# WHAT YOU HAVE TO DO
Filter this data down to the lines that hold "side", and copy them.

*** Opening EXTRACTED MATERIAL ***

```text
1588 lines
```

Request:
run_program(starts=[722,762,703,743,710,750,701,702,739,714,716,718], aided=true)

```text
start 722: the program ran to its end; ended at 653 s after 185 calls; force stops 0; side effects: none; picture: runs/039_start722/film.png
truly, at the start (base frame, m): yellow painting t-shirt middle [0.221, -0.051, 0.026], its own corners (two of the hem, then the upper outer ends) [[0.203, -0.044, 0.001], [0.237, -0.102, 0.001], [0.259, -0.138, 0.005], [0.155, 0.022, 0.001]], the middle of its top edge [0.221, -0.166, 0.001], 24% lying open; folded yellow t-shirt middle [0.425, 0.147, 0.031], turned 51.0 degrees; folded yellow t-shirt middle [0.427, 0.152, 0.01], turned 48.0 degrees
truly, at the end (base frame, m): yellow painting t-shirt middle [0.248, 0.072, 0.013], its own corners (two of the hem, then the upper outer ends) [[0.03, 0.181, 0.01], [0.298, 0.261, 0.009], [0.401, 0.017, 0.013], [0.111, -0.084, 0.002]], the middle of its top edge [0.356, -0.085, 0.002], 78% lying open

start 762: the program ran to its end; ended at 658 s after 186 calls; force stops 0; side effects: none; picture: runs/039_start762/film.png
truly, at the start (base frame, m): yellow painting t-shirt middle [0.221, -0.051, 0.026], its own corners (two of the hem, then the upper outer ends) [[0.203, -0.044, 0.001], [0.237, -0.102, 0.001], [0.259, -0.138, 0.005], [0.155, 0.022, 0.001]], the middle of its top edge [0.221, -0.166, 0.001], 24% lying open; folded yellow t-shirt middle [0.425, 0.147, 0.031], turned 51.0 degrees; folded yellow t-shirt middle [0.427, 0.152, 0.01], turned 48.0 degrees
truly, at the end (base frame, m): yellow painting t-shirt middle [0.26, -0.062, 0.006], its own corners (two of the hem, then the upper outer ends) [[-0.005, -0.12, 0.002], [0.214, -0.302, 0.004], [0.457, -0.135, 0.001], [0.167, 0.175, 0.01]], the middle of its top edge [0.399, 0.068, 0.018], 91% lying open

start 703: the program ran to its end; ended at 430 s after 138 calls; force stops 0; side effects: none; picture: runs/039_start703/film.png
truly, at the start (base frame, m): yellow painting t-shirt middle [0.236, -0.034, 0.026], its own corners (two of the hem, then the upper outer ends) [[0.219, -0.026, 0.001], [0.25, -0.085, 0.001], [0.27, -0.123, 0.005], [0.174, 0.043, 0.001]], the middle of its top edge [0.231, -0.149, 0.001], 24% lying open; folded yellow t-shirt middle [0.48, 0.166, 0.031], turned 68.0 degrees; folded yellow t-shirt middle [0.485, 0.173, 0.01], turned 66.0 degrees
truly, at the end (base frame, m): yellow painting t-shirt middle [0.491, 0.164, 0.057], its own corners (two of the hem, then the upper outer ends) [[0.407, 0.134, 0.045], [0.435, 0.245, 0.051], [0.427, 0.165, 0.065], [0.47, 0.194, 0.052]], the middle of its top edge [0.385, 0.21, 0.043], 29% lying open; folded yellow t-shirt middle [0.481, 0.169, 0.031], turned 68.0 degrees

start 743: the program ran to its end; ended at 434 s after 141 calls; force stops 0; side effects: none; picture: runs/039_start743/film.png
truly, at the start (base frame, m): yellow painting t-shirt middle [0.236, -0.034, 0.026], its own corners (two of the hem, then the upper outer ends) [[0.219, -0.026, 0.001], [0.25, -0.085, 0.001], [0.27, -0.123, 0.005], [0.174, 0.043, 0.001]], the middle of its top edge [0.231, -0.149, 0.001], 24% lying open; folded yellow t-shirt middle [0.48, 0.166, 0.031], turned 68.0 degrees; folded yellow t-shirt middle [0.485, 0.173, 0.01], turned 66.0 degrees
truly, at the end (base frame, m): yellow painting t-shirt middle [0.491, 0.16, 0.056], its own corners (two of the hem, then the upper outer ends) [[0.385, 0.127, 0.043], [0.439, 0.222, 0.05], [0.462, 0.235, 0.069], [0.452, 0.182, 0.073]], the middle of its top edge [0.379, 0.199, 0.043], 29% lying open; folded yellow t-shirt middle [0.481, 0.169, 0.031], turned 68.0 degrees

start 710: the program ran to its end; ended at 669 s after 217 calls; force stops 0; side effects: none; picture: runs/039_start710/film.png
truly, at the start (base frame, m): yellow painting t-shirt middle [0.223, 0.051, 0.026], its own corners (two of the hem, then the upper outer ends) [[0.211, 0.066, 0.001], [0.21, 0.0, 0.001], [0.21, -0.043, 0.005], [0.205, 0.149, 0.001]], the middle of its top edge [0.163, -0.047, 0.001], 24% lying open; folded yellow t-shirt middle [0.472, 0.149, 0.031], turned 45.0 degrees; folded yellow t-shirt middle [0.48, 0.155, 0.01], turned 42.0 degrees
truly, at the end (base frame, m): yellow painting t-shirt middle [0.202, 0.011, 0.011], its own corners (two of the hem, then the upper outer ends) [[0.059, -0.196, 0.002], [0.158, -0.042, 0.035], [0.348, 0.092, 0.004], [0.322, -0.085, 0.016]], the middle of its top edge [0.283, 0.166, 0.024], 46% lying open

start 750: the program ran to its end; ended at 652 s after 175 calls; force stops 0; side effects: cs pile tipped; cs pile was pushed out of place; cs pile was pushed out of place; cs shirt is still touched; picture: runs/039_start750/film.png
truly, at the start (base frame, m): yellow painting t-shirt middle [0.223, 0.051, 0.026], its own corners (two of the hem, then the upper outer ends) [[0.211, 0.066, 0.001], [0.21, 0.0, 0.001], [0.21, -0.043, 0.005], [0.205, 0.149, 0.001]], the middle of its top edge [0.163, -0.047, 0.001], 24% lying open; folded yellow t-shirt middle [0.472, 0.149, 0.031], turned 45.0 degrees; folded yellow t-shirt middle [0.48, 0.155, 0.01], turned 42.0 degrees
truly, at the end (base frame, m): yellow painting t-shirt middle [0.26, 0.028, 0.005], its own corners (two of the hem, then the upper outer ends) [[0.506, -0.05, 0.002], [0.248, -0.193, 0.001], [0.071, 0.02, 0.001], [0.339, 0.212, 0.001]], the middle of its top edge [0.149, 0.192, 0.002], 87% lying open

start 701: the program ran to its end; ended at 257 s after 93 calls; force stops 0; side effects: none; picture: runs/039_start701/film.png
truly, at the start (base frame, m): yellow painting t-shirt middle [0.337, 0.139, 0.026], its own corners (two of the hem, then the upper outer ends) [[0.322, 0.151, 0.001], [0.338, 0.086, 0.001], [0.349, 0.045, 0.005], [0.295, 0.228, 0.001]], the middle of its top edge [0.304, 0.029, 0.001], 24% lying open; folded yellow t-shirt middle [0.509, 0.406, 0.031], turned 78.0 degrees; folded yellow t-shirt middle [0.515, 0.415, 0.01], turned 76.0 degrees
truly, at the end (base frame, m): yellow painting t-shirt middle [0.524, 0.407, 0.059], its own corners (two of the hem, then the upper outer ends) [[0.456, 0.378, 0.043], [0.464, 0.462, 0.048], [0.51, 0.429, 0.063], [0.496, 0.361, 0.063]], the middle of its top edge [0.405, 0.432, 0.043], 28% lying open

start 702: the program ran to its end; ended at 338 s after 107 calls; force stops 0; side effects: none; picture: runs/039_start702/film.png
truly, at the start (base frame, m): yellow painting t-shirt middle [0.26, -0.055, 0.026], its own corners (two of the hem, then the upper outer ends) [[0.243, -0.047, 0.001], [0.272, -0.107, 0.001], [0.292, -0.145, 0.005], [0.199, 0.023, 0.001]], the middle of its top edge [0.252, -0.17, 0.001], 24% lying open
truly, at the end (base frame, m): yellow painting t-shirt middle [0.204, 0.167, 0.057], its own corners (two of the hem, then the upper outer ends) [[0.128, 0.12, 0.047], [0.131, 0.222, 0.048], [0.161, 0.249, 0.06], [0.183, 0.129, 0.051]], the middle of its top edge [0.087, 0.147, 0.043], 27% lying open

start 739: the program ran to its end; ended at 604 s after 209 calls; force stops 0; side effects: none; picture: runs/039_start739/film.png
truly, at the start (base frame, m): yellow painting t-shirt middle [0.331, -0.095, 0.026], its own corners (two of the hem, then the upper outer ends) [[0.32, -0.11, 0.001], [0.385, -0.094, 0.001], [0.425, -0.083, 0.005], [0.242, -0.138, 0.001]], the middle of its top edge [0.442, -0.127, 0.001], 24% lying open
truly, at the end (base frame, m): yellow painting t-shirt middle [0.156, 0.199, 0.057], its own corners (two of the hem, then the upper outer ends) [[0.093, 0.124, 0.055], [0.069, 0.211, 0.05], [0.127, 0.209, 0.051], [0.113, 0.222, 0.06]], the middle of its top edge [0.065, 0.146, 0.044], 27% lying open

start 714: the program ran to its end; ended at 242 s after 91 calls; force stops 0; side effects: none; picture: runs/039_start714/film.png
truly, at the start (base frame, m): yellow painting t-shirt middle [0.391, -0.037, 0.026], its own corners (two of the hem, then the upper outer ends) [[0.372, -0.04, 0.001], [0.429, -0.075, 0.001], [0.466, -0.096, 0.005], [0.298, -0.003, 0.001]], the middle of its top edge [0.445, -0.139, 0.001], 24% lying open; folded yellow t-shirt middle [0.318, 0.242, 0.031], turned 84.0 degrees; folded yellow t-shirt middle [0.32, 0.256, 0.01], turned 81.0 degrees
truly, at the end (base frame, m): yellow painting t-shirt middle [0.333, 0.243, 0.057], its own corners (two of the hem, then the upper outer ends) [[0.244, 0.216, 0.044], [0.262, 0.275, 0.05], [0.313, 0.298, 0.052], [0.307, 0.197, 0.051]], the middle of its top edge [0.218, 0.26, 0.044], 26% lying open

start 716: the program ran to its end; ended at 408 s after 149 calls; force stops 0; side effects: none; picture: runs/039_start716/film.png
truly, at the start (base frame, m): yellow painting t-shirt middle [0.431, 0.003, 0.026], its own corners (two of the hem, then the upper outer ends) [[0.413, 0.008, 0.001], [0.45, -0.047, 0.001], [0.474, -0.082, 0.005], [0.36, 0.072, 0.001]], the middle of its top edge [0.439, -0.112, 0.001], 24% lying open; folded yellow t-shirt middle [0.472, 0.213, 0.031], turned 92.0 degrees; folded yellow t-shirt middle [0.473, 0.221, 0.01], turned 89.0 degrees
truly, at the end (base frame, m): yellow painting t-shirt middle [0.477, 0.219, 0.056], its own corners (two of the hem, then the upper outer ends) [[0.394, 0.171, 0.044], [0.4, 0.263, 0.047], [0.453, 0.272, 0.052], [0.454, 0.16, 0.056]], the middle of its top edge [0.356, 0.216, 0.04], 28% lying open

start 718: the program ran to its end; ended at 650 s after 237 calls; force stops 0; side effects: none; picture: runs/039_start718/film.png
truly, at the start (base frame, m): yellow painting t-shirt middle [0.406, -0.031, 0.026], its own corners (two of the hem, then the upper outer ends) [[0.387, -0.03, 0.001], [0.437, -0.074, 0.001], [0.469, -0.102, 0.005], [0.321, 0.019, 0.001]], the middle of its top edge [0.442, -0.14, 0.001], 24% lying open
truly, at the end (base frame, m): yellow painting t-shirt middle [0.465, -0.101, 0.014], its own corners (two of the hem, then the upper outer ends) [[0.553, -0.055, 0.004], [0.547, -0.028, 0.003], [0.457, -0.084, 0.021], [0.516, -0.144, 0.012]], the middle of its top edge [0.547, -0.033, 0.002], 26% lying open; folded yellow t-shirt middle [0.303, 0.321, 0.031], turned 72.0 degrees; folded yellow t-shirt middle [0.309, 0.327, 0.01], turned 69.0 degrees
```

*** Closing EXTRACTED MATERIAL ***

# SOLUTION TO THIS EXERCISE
start 722: the program ran to its end; ended at 653 s after 185 calls; force stops 0; side effects: none; picture: runs/039_start722/film.png
start 762: the program ran to its end; ended at 658 s after 186 calls; force stops 0; side effects: none; picture: runs/039_start762/film.png
start 703: the program ran to its end; ended at 430 s after 138 calls; force stops 0; side effects: none; picture: runs/039_start703/film.png
start 743: the program ran to its end; ended at 434 s after 141 calls; force stops 0; side effects: none; picture: runs/039_start743/film.png
start 710: the program ran to its end; ended at 669 s after 217 calls; force stops 0; side effects: none; picture: runs/039_start710/film.png
start 750: the program ran to its end; ended at 652 s after 175 calls; force stops 0; side effects: cs pile tipped; cs pile was pushed out of place; cs pile was pushed out of place; cs shirt is still touched; picture: runs/039_start750/film.png
start 701: the program ran to its end; ended at 257 s after 93 calls; force stops 0; side effects: none; picture: runs/039_start701/film.png
start 702: the program ran to its end; ended at 338 s after 107 calls; force stops 0; side effects: none; picture: runs/039_start702/film.png
start 739: the program ran to its end; ended at 604 s after 209 calls; force stops 0; side effects: none; picture: runs/039_start739/film.png
start 714: the program ran to its end; ended at 242 s after 91 calls; force stops 0; side effects: none; picture: runs/039_start714/film.png
start 716: the program ran to its end; ended at 408 s after 149 calls; force stops 0; side effects: none; picture: runs/039_start716/film.png
start 718: the program ran to its end; ended at 650 s after 237 calls; force stops 0; side effects: none; picture: runs/039_start718/film.png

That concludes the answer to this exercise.